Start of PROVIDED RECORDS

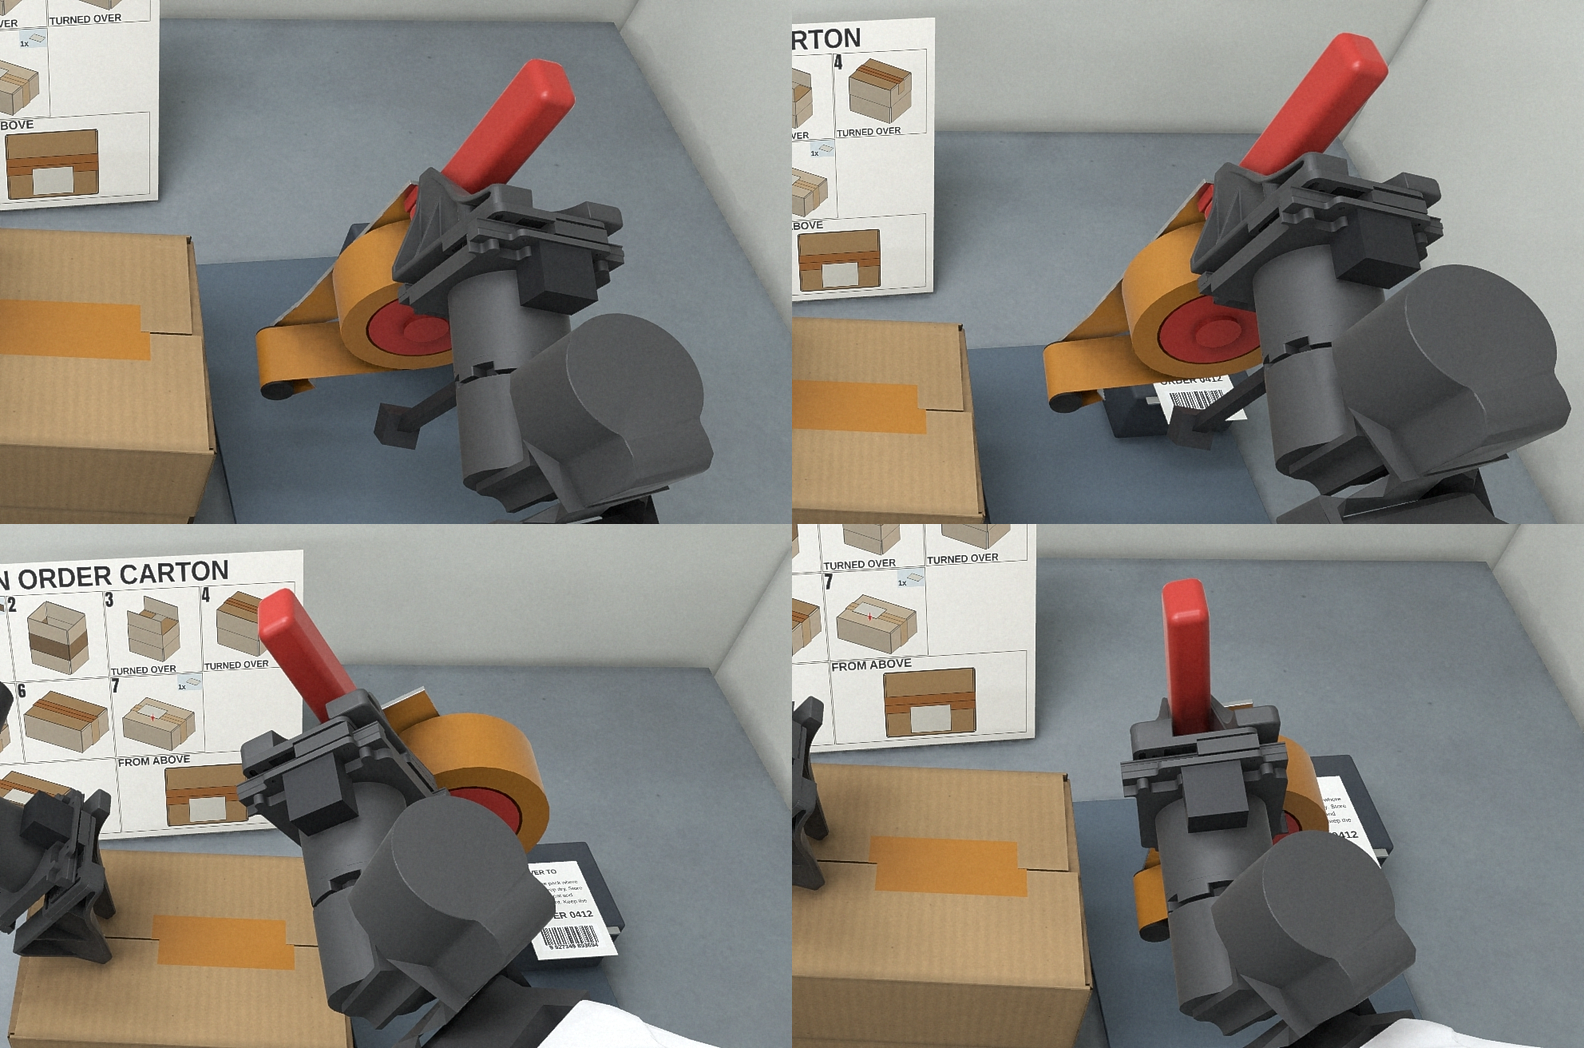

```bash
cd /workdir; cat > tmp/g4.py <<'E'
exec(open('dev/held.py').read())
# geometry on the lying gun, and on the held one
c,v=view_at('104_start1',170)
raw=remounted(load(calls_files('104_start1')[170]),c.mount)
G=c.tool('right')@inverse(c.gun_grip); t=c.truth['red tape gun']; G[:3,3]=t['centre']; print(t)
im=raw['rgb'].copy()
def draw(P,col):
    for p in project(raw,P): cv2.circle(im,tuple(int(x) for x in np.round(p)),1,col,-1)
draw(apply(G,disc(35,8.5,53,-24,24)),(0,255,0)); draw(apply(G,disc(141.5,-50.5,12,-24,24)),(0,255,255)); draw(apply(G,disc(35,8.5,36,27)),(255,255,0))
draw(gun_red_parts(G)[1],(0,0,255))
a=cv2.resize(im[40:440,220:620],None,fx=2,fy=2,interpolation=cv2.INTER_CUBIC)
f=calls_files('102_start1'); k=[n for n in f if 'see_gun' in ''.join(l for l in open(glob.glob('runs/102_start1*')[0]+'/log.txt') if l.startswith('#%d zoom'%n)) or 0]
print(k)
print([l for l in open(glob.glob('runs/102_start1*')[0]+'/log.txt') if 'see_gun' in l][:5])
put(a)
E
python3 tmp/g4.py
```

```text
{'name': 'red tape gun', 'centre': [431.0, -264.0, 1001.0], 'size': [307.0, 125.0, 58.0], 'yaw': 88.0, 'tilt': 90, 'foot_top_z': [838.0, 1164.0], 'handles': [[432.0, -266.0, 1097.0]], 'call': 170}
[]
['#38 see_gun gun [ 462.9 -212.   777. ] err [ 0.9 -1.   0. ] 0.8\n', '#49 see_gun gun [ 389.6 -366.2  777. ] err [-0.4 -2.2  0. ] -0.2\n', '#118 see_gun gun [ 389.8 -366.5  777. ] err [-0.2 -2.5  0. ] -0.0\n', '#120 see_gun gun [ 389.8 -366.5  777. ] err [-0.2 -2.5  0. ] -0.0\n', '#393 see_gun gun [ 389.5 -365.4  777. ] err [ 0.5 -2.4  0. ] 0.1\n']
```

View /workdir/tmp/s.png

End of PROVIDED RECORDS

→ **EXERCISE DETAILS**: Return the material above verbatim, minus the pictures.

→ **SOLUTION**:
```bash
cd /workdir; cat > tmp/g4.py <<'E'
exec(open('dev/held.py').read())
# geometry on the lying gun, and on the held one
c,v=view_at('104_start1',170)
raw=remounted(load(calls_files('104_start1')[170]),c.mount)
G=c.tool('right')@inverse(c.gun_grip); t=c.truth['red tape gun']; G[:3,3]=t['centre']; print(t)
im=raw['rgb'].copy()
def draw(P,col):
    for p in project(raw,P): cv2.circle(im,tuple(int(x) for x in np.round(p)),1,col,-1)
draw(apply(G,disc(35,8.5,53,-24,24)),(0,255,0)); draw(apply(G,disc(141.5,-50.5,12,-24,24)),(0,255,255)); draw(apply(G,disc(35,8.5,36,27)),(255,255,0))
draw(gun_red_parts(G)[1],(0,0,255))
a=cv2.resize(im[40:440,220:620],None,fx=2,fy=2,interpolation=cv2.INTER_CUBIC)
f=calls_files('102_start1'); k=[n for n in f if 'see_gun' in ''.join(l for l in open(glob.glob('runs/102_start1*')[0]+'/log.txt') if l.startswith('#%d zoom'%n)) or 0]
print(k)
print([l for l in open(glob.glob('runs/102_start1*')[0]+'/log.txt') if 'see_gun' in l][:5])
put(a)
E
python3 tmp/g4.py
```

```text
{'name': 'red tape gun', 'centre': [431.0, -264.0, 1001.0], 'size': [307.0, 125.0, 58.0], 'yaw': 88.0, 'tilt': 90, 'foot_top_z': [838.0, 1164.0], 'handles': [[432.0, -266.0, 1097.0]], 'call': 170}
[]
['#38 see_gun gun [ 462.9 -212.   777. ] err [ 0.9 -1.   0. ] 0.8\n', '#49 see_gun gun [ 389.6 -366.2  777. ] err [-0.4 -2.2  0. ] -0.2\n', '#118 see_gun gun [ 389.8 -366.5  777. ] err [-0.2 -2.5  0. ] -0.0\n', '#120 see_gun gun [ 389.8 -366.5  777. ] err [-0.2 -2.5  0. ] -0.0\n', '#393 see_gun gun [ 389.5 -365.4  777. ] err [ 0.5 -2.4  0. ] 0.1\n']
```

View /workdir/tmp/s.png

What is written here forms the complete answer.